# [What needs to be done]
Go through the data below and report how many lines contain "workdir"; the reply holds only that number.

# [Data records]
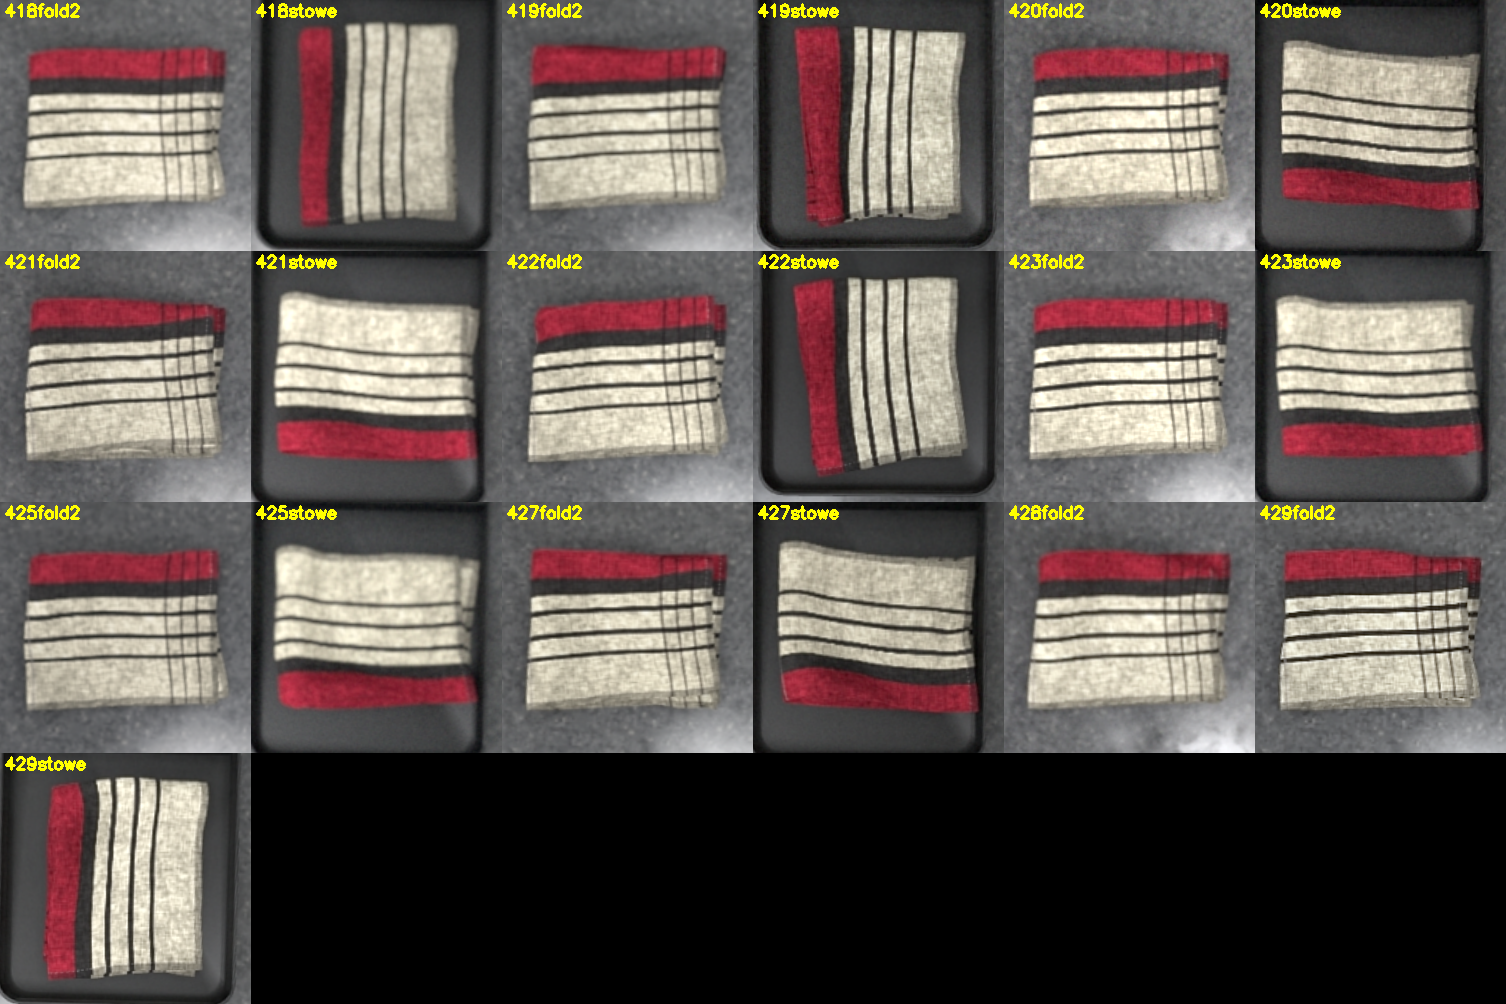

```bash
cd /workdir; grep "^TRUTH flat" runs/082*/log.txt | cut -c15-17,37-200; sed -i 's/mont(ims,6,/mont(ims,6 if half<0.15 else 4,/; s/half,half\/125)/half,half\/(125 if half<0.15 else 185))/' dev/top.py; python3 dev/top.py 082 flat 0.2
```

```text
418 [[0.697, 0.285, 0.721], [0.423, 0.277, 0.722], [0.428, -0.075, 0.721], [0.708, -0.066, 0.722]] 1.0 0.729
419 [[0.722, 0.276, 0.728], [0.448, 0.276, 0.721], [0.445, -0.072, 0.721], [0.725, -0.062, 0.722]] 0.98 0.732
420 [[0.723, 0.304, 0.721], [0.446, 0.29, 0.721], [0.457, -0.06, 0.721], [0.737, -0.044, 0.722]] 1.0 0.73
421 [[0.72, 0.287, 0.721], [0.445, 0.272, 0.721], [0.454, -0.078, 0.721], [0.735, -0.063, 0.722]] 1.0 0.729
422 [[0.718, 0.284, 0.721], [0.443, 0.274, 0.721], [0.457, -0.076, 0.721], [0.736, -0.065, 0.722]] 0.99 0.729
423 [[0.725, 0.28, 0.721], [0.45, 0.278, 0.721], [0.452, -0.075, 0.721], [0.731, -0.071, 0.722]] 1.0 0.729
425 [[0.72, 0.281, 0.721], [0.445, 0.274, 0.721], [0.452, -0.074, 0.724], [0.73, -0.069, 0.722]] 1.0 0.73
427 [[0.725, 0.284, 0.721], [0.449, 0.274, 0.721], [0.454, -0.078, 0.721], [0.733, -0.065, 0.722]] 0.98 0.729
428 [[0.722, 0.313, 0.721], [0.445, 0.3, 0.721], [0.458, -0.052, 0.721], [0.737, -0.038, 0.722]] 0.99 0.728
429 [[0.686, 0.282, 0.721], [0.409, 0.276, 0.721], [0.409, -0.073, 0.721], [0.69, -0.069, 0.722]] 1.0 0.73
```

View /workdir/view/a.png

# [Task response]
2